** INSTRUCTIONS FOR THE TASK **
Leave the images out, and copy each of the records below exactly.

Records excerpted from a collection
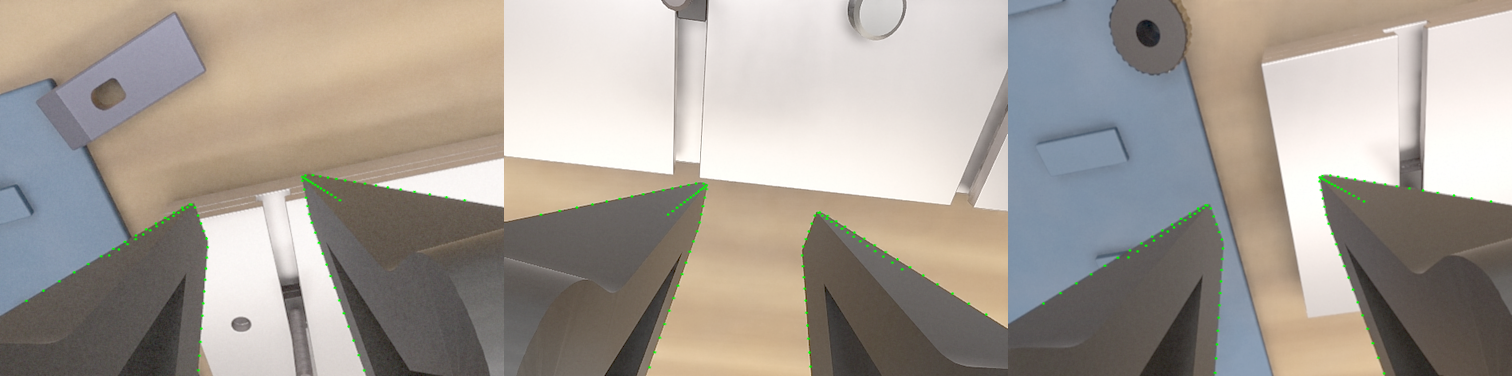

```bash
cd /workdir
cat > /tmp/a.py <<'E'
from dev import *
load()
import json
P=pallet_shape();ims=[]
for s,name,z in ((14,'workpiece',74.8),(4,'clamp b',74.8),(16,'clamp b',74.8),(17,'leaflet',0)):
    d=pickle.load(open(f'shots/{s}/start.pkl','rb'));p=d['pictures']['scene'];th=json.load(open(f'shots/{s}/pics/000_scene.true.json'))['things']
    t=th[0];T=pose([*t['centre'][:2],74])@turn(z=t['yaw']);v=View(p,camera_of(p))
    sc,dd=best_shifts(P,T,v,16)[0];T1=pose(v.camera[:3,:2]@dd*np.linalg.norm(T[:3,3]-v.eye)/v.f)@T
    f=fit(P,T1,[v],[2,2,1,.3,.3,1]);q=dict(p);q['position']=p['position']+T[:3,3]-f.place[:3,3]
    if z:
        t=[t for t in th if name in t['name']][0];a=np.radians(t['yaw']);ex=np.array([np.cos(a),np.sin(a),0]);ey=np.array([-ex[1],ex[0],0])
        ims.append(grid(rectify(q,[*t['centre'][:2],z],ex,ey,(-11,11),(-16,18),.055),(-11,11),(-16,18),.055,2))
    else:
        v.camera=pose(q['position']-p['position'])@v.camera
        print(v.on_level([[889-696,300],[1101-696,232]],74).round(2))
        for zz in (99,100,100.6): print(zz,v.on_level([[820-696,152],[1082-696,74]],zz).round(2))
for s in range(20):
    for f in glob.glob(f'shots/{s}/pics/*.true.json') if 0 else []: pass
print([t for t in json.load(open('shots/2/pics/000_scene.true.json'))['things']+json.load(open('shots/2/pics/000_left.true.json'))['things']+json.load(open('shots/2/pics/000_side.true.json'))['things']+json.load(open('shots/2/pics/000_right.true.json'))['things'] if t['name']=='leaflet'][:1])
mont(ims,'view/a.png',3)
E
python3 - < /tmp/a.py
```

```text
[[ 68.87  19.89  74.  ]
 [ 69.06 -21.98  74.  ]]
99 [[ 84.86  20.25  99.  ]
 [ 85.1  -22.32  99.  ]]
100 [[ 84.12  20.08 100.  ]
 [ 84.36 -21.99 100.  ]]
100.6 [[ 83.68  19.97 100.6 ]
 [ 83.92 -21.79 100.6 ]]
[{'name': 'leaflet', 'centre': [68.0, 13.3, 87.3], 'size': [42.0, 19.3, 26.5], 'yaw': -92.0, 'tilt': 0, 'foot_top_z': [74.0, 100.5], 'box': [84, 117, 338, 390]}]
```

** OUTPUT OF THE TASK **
```bash
cd /workdir
cat > /tmp/a.py <<'E'
from dev import *
load()
import json
P=pallet_shape();ims=[]
for s,name,z in ((14,'workpiece',74.8),(4,'clamp b',74.8),(16,'clamp b',74.8),(17,'leaflet',0)):
    d=pickle.load(open(f'shots/{s}/start.pkl','rb'));p=d['pictures']['scene'];th=json.load(open(f'shots/{s}/pics/000_scene.true.json'))['things']
    t=th[0];T=pose([*t['centre'][:2],74])@turn(z=t['yaw']);v=View(p,camera_of(p))
    sc,dd=best_shifts(P,T,v,16)[0];T1=pose(v.camera[:3,:2]@dd*np.linalg.norm(T[:3,3]-v.eye)/v.f)@T
    f=fit(P,T1,[v],[2,2,1,.3,.3,1]);q=dict(p);q['position']=p['position']+T[:3,3]-f.place[:3,3]
    if z:
        t=[t for t in th if name in t['name']][0];a=np.radians(t['yaw']);ex=np.array([np.cos(a),np.sin(a),0]);ey=np.array([-ex[1],ex[0],0])
        ims.append(grid(rectify(q,[*t['centre'][:2],z],ex,ey,(-11,11),(-16,18),.055),(-11,11),(-16,18),.055,2))
    else:
        v.camera=pose(q['position']-p['position'])@v.camera
        print(v.on_level([[889-696,300],[1101-696,232]],74).round(2))
        for zz in (99,100,100.6): print(zz,v.on_level([[820-696,152],[1082-696,74]],zz).round(2))
for s in range(20):
    for f in glob.glob(f'shots/{s}/pics/*.true.json') if 0 else []: pass
print([t for t in json.load(open('shots/2/pics/000_scene.true.json'))['things']+json.load(open('shots/2/pics/000_left.true.json'))['things']+json.load(open('shots/2/pics/000_side.true.json'))['things']+json.load(open('shots/2/pics/000_right.true.json'))['things'] if t['name']=='leaflet'][:1])
mont(ims,'view/a.png',3)
E
python3 - < /tmp/a.py
```

```text
[[ 68.87  19.89  74.  ]
 [ 69.06 -21.98  74.  ]]
99 [[ 84.86  20.25  99.  ]
 [ 85.1  -22.32  99.  ]]
100 [[ 84.12  20.08 100.  ]
 [ 84.36 -21.99 100.  ]]
100.6 [[ 83.68  19.97 100.6 ]
 [ 83.92 -21.79 100.6 ]]
[{'name': 'leaflet', 'centre': [68.0, 13.3, 87.3], 'size': [42.0, 19.3, 26.5], 'yaw': -92.0, 'tilt': 0, 'foot_top_z': [74.0, 100.5], 'box': [84, 117, 338, 390]}]
```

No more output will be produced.